In the current era of minimally invasive colorectal surgery combined with enhanced recovery protocols to optimize recovery and reduce the length of patient hospital stay, reducing the incidence and severity of PONV is particularly important. The cost implications related to prolonged hospital stay and the additional costs of further complications affect both open and laparoscopic surgery.
Dexamethasone for PONV
Dexamethasone is extensively used in all types of surgery to reduce PONV (Table 1). In practice, dexamethasone is less widely used for control of PONV by anesthetists in gastrointestinal patients, perhaps because of a lack of proven efficacy in these patients. However, its use is advocated in some enhanced recovery programs (ERAS) to improve recovery after colorectal surgery [4–6].
Its precise mechanism of action is unknown but it has been proposed that the antiemetic properties arise due to activation of glucocorticoid receptors in the medulla , or by inhibiting central production of prostaglandins or inhibiting the release of endogenous opioids . It is also known to improve appetite , and in combination with reduced nausea and vomiting, aids early recovery. Glucocorticoids can also reduce pain by suppression of bradykinin and neuropeptides from nerve endings .

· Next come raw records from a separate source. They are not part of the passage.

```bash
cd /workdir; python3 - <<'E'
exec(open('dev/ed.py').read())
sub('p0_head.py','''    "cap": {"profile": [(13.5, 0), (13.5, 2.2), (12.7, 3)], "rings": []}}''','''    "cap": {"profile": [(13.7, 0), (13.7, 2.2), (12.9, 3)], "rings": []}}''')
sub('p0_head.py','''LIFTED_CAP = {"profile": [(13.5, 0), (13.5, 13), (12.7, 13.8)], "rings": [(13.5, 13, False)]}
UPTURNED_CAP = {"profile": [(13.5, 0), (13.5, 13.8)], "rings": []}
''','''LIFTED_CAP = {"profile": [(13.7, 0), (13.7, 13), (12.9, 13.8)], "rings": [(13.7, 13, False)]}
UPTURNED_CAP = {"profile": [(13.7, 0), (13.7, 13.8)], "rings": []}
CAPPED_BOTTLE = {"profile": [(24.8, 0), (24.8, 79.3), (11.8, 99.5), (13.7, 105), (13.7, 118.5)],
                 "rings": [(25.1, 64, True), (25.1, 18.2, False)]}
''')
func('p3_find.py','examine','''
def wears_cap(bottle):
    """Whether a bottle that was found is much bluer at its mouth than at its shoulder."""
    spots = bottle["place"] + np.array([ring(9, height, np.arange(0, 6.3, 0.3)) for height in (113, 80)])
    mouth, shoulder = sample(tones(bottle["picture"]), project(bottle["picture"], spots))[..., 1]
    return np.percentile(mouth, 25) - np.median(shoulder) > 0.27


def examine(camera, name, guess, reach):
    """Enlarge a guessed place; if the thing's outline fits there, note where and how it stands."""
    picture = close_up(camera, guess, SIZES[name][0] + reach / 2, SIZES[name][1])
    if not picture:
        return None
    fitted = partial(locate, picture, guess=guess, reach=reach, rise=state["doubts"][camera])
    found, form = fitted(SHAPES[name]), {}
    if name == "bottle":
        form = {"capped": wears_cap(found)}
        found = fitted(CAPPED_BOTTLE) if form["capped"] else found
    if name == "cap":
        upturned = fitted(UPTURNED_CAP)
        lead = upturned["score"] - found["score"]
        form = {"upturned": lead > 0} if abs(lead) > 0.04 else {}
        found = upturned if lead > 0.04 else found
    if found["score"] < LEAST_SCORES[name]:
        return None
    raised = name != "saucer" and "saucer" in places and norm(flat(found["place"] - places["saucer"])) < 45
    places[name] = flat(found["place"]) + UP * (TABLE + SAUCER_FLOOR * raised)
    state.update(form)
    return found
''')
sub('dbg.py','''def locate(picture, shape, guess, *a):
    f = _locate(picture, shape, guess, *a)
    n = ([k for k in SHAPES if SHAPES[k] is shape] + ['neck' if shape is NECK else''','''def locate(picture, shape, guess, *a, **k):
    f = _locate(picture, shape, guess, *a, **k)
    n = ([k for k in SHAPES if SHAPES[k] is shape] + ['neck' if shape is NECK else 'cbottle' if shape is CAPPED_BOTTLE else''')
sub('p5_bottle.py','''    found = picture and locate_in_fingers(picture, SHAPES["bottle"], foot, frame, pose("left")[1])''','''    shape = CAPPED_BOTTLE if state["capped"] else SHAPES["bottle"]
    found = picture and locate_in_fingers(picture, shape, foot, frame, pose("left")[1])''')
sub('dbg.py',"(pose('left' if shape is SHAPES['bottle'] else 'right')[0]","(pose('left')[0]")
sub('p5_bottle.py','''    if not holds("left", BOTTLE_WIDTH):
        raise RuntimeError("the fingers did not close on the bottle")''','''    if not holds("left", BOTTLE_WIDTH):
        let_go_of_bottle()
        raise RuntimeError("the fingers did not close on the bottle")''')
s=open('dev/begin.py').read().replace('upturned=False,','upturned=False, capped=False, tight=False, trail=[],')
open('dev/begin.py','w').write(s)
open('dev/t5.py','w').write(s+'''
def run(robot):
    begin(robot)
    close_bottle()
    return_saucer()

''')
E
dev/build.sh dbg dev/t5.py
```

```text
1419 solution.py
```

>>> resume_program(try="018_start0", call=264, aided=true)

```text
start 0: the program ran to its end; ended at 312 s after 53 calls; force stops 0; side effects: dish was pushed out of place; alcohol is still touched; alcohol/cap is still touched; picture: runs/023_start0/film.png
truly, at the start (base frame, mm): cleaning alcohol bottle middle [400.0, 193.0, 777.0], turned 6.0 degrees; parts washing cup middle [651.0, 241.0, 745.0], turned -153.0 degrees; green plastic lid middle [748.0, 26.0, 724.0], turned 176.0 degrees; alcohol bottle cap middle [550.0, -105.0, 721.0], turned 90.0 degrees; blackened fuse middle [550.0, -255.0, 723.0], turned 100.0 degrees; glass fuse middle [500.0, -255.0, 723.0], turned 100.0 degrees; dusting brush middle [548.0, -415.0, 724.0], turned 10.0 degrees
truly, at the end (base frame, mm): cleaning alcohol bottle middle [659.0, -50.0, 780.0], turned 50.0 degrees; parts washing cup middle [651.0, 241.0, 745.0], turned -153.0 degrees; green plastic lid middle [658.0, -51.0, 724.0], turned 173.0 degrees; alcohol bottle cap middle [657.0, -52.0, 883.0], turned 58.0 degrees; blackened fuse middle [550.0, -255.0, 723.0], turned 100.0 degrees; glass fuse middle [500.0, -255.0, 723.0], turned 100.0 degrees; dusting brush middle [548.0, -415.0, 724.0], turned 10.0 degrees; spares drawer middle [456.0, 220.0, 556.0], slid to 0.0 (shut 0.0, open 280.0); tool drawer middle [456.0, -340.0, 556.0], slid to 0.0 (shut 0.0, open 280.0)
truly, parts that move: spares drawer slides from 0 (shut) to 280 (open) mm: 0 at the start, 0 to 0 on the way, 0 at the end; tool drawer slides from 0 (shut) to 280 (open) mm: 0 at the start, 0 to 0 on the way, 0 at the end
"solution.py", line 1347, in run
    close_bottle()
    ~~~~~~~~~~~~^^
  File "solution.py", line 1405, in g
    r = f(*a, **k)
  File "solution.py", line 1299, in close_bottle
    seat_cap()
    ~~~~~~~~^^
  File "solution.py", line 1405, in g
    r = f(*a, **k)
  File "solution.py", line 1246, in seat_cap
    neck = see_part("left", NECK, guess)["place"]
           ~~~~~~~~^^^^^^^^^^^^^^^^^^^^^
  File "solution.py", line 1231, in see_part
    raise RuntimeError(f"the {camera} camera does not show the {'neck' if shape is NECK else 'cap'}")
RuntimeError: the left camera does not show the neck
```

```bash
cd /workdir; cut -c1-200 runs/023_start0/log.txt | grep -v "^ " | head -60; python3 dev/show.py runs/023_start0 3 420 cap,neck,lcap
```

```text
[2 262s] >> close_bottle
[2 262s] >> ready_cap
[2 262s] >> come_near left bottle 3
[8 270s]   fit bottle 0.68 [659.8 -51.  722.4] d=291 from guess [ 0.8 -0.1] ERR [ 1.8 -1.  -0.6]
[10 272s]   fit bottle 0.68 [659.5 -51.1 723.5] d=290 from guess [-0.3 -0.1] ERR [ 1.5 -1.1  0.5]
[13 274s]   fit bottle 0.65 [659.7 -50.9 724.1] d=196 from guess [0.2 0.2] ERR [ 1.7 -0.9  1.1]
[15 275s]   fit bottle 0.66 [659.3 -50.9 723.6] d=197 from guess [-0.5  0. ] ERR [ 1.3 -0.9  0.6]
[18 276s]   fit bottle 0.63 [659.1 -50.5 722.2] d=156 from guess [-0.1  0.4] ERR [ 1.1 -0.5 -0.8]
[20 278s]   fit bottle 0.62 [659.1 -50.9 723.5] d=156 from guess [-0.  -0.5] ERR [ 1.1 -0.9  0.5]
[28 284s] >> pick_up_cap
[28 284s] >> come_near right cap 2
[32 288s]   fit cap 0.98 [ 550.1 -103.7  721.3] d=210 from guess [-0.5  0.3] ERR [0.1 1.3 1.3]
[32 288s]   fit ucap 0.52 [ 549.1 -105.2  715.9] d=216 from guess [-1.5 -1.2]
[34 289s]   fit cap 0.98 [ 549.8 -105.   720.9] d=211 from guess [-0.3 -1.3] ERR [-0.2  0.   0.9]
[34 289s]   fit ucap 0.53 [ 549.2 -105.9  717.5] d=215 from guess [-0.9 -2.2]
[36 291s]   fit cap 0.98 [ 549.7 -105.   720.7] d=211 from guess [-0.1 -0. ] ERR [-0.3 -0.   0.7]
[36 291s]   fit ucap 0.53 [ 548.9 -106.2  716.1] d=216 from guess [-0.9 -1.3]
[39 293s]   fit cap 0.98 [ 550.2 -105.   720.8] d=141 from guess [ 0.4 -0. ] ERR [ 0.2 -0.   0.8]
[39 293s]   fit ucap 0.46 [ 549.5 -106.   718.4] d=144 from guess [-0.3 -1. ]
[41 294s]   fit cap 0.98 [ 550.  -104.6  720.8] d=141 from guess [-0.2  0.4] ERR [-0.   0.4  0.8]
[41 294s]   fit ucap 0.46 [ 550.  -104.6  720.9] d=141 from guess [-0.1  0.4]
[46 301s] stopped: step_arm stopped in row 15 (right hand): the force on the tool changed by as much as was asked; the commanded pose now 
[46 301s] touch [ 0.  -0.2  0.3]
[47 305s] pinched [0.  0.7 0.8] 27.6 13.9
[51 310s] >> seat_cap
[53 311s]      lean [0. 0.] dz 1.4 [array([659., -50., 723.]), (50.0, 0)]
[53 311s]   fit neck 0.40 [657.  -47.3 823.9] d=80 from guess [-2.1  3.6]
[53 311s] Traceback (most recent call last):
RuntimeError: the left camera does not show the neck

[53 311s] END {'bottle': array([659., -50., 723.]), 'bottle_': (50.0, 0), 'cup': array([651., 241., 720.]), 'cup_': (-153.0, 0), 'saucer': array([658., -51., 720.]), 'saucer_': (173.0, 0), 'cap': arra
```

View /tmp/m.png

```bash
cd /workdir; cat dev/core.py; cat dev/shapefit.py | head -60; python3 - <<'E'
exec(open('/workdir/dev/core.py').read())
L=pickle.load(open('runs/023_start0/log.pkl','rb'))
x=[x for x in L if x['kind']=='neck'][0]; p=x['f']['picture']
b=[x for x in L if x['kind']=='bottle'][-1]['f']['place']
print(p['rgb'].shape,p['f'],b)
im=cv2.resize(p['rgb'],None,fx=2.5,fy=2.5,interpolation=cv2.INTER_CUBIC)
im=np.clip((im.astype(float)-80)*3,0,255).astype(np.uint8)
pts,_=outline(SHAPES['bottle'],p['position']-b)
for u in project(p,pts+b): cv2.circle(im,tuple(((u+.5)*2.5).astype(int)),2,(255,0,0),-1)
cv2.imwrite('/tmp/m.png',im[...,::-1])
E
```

Dexamethasone does have potential theoretical side effects such as increased risks of wound infections and anastomotic leaks that could adversely affect recovery, but a systematic review of 51 studies using a single dose of methylprednisolone in cardiac, general and trauma surgical patients found no significant increase in adverse events .
Dexamethasone use in abdominal surgery
In 2008, a systematic review and meta-analysis of 17 randomized clinical trials looking at preoperative dexamethasone in patients undergoing laparoscopic cholecystectomy was published . This review suggested that, regardless of co-intervention (the administration of other antiemetics in the control arm), dexamethasone reduced the incidence of nausea and vomiting. Small studies investigating use of dexamethasone to reduce PONV in many other fields of surgery have been undertaken (Table 1). However, there are only two single center colorectal trials, totaling 100 patients, that have assessed this guidance in patients undergoing gastrointestinal surgery [9, 10]. Interestingly, one of these trials  measured cytokine levels in peritoneal drain fluid following colorectal surgery and found significantly reduced levels of IL-6, a pro-inflammatory cytokine produced by T-cells and macrophages. There was a significant reduction in IL-13 (a cytokine involved in type 2 T-helper cell responses), which is a stimulator of inflammation and tissue remodeling at sites of T-helper type 2 inflammation. There was also a reduction in plasma levels of IL-6 and IL-8, another major stimulator of the inflammatory response. These changes in cytokine levels correlated with improved fatigue scores.
The well-conducted Apfel et al. study from 2004 randomized over 4,000 patients and assessed 64 different combinations of anesthetic measures . They concluded that dexamethasone was effective in preventing PONV. However, only 11% of patients in this study underwent general surgical procedures and only a small fraction of these underwent major colorectal surgery. Patients undergoing colorectal surgery comprise an especially high-risk population for PONV, and may gain considerable benefit from dexamethasone. As yet, there is little evidence to support its use in colorectal surgery and a prospective multicenter trial is required.
Apfel et al. also demonstrated that the type of volatile anesthetic used had no effect on the incidence of nausea and vomiting. The additional antiemetic given at induction will not be standardized in the proposed trial. This will maximize the generalizability of the findings.
The need for DREAMS – a large, multicenter, randomized trial
Randomized controlled trials have shown a reduction in PONV among patients undergoing various other types of surgery who are given dexamethasone. In the absence of good evidence, dexamethasone is variably used in patients undergoing colorectal surgery. We have surveyed six major colorectal units in the West Midlands region and found that 25% of colorectal patients currently receive dexamethasone. The Dexamethasone Reduces Emesis After Major Gastrointestinal Surgery (DREAMS) trial seeks to determine the effectiveness of dexamethasone for colorectal patients. No adequately powered multicenter trial has been undertaken to conclusively assess the effect of dexamethasone on PONV in patients undergoing bowel surgery. The aim of DREAMS is to evaluate the potential benefits of a single dose of dexamethasone at induction for patients undergoing colorectal surgery. The findings from DREAMS may also give an indication of its appropriate use inside and outside of ERAS, although this would require further confirmatory research.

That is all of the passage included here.